母と同級生




「どういうことだよ!」
週明けの月曜日、元哉は健太と京介に詰め寄っていた。
すっかり淫事が露呈した彼らは観念し、元哉に事の成り行きをぽつりぽつりと話し始める。
「実は誘ったのは・・・おばさんなんだ。元哉」
京介が言う。その目は真摯な物で、嘘をついているようには見えない。
「続けろよ・・・」
元哉は静かに京介を促した。最初の淫事が行われたのは、新学期が始まってすぐの休日。
二人は休日の午後を元哉を誘って、遊びに行こうと考え大内家を訪れたらしい。
しかし生憎元哉は不在で、応対に出た美奈子が息子は夜にならないと帰ってこないと言う。
二人が美奈子に礼を失した突然の来訪を詫び、帰ろうとすると優しく言ったという。
「ちょっと上がっていきなさいよ。お茶でもいかが?」
特に予定も無かった二人は、馴染みの深さもあって美奈子の言葉に甘えたらしい。
大内家に上がりこんだ二人と美母は、とりとめの無い話に華が咲いた。
そして会話が途切れた一瞬に美奈子が二人に尋ねてきたそうだ。
「ところでさあ、元哉って童貞?」
二人の少年は友人の美母から発せられた質問に、答えが返せない。
しかし、美奈子はしつこく二人に聞いたそうだ。
健太がたぶん、童貞だと思う、と答えると美奈子はおおいに喜んだそうだ。
・・・ここまで聞いて元哉は複雑な気持ちになる。いつぞやの休日に家を空けた覚えはある。
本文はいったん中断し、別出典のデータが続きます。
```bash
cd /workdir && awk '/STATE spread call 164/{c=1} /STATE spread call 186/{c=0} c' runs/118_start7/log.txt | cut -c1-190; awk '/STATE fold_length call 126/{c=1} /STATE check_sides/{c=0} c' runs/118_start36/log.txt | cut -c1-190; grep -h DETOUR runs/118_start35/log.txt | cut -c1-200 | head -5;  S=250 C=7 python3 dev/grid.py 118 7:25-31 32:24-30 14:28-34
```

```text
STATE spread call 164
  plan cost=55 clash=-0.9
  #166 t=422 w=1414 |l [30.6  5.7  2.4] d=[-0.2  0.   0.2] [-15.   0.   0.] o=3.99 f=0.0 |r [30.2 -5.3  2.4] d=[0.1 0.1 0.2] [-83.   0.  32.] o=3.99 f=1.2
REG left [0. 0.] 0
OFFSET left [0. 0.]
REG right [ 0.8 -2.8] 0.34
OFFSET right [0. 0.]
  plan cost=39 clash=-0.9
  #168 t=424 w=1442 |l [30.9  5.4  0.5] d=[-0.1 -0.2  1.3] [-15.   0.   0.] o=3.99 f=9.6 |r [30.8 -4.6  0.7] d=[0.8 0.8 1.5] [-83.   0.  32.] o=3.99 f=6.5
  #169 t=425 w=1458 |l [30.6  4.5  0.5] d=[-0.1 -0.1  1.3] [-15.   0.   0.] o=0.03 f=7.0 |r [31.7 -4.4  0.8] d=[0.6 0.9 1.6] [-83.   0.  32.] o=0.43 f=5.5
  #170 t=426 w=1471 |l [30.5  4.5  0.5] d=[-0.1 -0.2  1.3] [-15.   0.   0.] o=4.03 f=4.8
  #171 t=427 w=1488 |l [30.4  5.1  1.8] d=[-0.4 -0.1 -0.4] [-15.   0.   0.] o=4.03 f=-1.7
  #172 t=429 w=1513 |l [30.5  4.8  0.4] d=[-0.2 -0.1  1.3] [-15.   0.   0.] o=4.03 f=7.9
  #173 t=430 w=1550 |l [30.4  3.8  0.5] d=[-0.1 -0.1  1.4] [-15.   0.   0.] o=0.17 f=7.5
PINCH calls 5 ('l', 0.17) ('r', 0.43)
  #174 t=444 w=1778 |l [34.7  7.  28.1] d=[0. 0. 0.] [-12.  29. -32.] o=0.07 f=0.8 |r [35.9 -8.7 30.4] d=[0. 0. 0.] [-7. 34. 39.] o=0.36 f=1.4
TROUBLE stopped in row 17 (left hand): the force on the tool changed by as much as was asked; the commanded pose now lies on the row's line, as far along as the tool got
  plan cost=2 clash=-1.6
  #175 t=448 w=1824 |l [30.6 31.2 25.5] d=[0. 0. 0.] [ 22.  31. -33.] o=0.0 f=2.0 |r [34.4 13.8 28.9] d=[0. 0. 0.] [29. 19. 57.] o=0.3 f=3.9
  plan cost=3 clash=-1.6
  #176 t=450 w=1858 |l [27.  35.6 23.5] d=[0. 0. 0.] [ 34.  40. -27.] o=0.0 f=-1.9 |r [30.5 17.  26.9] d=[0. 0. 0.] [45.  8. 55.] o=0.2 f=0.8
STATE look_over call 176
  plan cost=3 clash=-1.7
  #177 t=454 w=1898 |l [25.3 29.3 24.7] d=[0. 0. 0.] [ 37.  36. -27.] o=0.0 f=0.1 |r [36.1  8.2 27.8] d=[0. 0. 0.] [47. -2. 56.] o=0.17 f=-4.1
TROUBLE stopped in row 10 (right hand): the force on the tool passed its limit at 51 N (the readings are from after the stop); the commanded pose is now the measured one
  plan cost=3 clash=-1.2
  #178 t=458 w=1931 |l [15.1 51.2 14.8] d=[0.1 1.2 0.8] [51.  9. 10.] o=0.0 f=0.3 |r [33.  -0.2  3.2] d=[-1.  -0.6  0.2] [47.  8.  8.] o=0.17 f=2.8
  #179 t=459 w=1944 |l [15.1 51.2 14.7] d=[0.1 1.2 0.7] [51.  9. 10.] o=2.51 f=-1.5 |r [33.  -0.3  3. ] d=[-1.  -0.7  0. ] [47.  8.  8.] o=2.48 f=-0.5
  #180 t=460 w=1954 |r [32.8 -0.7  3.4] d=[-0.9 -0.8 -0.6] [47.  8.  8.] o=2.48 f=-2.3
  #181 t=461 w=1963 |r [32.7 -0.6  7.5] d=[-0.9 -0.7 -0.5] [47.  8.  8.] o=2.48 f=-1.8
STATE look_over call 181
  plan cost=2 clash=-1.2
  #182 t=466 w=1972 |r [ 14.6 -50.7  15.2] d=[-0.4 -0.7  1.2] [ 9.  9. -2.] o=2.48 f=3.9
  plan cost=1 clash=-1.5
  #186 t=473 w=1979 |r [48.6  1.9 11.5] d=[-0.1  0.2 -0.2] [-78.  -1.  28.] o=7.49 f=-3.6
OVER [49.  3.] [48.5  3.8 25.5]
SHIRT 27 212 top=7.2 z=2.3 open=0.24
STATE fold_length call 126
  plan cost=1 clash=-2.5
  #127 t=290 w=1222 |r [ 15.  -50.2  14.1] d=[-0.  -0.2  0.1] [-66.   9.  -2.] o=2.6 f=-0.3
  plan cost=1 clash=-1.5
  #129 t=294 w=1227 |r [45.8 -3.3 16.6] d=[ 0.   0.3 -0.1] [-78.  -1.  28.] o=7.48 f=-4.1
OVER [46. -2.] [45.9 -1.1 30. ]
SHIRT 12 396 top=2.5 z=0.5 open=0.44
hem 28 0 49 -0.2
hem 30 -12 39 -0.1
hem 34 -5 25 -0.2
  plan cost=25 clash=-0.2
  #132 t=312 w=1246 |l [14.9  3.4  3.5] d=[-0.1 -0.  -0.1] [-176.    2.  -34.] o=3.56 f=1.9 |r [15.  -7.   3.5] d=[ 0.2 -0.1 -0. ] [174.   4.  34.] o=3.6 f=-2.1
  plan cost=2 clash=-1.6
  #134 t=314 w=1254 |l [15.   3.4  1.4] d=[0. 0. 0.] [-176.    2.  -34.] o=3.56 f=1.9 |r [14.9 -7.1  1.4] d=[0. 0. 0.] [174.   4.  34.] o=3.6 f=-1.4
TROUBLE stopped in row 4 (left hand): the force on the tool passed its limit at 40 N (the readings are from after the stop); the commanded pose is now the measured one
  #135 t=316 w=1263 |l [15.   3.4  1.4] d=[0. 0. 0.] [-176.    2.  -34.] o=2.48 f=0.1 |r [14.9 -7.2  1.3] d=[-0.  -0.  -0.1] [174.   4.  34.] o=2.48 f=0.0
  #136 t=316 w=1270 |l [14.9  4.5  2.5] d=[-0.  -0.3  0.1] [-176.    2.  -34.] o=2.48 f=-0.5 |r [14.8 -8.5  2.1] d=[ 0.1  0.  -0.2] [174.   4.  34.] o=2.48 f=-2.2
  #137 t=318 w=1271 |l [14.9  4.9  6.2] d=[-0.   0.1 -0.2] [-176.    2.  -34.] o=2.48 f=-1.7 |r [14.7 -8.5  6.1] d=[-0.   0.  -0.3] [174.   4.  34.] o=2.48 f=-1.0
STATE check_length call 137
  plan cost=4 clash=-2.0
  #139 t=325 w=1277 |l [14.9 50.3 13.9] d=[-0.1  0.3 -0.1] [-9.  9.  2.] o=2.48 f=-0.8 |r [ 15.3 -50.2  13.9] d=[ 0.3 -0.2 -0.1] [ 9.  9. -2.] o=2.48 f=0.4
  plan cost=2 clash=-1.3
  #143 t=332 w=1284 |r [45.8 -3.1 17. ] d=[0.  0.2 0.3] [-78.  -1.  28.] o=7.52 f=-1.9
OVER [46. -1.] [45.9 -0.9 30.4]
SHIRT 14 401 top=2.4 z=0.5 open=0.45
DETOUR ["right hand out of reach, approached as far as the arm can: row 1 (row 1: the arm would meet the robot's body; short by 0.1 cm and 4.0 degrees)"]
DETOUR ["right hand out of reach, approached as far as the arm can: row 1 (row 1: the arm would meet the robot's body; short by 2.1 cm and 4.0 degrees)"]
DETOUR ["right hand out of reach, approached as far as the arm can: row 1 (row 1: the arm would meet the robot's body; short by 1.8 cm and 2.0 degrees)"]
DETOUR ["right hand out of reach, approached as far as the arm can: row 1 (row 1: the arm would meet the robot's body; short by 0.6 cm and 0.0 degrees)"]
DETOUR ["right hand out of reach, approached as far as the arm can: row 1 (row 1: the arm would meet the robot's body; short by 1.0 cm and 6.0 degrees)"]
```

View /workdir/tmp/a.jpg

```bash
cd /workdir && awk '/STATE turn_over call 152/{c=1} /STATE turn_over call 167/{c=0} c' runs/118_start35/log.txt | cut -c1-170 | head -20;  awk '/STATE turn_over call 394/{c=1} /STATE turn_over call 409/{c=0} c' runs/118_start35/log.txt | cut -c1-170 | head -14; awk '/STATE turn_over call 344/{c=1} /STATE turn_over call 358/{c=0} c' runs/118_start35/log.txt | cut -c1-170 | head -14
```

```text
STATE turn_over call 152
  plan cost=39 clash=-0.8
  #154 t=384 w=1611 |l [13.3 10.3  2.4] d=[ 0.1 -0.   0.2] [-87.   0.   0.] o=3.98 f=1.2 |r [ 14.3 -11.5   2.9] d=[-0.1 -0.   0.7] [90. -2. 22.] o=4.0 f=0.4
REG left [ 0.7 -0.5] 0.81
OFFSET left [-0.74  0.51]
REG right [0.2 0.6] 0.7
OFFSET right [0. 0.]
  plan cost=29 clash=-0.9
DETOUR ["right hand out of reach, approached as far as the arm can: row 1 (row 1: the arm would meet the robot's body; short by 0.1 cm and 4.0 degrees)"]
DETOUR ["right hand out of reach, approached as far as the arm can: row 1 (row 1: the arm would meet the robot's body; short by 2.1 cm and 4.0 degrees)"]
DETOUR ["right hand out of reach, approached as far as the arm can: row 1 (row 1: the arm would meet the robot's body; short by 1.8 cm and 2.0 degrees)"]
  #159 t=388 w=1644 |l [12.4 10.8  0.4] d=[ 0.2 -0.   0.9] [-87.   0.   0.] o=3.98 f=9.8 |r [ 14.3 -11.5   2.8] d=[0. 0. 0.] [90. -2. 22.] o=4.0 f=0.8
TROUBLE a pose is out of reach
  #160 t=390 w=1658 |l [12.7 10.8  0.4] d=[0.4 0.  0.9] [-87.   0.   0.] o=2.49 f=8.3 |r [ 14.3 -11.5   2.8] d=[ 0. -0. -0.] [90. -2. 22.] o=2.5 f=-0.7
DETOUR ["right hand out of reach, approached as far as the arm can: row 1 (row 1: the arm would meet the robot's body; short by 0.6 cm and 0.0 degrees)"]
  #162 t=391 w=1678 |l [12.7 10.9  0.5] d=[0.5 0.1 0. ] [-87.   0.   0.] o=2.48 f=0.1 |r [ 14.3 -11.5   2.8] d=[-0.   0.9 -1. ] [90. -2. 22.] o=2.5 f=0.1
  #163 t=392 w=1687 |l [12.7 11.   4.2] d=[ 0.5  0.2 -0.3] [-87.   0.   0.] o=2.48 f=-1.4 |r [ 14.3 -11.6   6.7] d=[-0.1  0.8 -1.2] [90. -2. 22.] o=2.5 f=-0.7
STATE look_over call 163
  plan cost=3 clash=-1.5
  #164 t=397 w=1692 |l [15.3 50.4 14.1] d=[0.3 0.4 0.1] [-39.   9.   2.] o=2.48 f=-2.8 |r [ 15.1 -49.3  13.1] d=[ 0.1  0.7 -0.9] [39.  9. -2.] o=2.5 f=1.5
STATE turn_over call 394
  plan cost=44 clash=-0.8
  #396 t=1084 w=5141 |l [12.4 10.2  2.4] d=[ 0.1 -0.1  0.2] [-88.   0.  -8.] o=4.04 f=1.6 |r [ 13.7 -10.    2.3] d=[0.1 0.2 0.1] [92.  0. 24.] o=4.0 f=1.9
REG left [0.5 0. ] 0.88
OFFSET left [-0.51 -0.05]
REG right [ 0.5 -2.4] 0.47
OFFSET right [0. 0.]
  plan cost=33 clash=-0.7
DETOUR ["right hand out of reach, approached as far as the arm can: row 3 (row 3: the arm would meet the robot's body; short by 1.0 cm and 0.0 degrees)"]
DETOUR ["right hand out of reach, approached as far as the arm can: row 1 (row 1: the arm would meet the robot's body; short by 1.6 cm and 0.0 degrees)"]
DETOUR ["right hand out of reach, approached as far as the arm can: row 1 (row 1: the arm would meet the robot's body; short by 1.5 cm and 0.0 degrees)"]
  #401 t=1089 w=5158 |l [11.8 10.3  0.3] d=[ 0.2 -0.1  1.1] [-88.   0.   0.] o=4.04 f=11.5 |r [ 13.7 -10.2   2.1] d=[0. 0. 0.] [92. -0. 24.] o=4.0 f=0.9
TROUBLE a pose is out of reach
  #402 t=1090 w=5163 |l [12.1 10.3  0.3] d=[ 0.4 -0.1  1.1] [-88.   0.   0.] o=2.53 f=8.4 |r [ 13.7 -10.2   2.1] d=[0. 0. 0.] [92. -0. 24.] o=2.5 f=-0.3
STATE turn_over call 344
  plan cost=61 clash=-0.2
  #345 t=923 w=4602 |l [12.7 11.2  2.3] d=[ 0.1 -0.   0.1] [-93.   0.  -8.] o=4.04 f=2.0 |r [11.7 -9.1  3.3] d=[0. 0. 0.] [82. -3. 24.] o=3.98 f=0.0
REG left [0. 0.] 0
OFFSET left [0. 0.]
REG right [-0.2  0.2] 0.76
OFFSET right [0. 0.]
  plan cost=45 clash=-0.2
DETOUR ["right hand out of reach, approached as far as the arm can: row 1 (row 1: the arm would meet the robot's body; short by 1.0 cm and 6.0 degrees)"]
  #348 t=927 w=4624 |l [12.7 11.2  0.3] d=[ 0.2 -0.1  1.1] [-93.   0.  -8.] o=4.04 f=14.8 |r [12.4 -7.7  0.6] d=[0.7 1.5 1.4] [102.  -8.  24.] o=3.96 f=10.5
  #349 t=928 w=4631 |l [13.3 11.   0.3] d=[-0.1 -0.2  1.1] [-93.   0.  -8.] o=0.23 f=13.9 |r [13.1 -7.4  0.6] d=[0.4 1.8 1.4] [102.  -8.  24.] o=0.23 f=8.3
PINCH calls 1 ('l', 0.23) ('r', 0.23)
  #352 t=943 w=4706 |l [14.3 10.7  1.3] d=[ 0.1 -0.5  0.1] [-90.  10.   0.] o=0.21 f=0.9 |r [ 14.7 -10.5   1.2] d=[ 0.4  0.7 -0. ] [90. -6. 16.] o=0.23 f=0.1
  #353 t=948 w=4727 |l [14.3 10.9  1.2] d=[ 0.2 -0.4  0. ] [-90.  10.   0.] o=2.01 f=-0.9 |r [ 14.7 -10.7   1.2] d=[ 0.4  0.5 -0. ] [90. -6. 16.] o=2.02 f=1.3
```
自分を訪ねてきた二人がお茶を飲んでいくこともあるだろう。
しかし・・・しかし、どうしても美母が自分の純潔の事を二人に尋ねることは考えにくかった。
「それで・・・その後は?」
京介は少し躊躇いがちになる。息子である元哉の前では言いにくいことなのであろう彼らの表情には、
はっきりと動揺が見られる。
「俺たちの間に隠し事は無しだぜ!そうだろ?」
元哉が語気を荒げると京介と健太が話を再開した。
息子の純潔を喜んだ美母は、次に目前の自分たちの純潔の事も聞いてきたと言う。
まるで自分たちが困惑する様子を楽しむようだったと健太は言い訳がましく呟く。
京介と健太が自分たちも純潔である事を告げると、美奈子はこう囁いたと言う。
「おばさんで、筆おろししない?」
一応の拒否は示したものの、憧れの美奈子がその身を以って女を教えてくれる・・・。
そう思っただけで京介と健太の理性は、どこかに飛んで行ってしまったらしい。
「あとは・・・元哉が見た感じ・・そのままだよ、俺たちおばさんに会うために毎週お前の家に遊びに行ってたんだ・・・」
申し訳なさそうに京介が言った。元哉は黙って聞いている。健太もいたたまれない様子で言葉を重ねた。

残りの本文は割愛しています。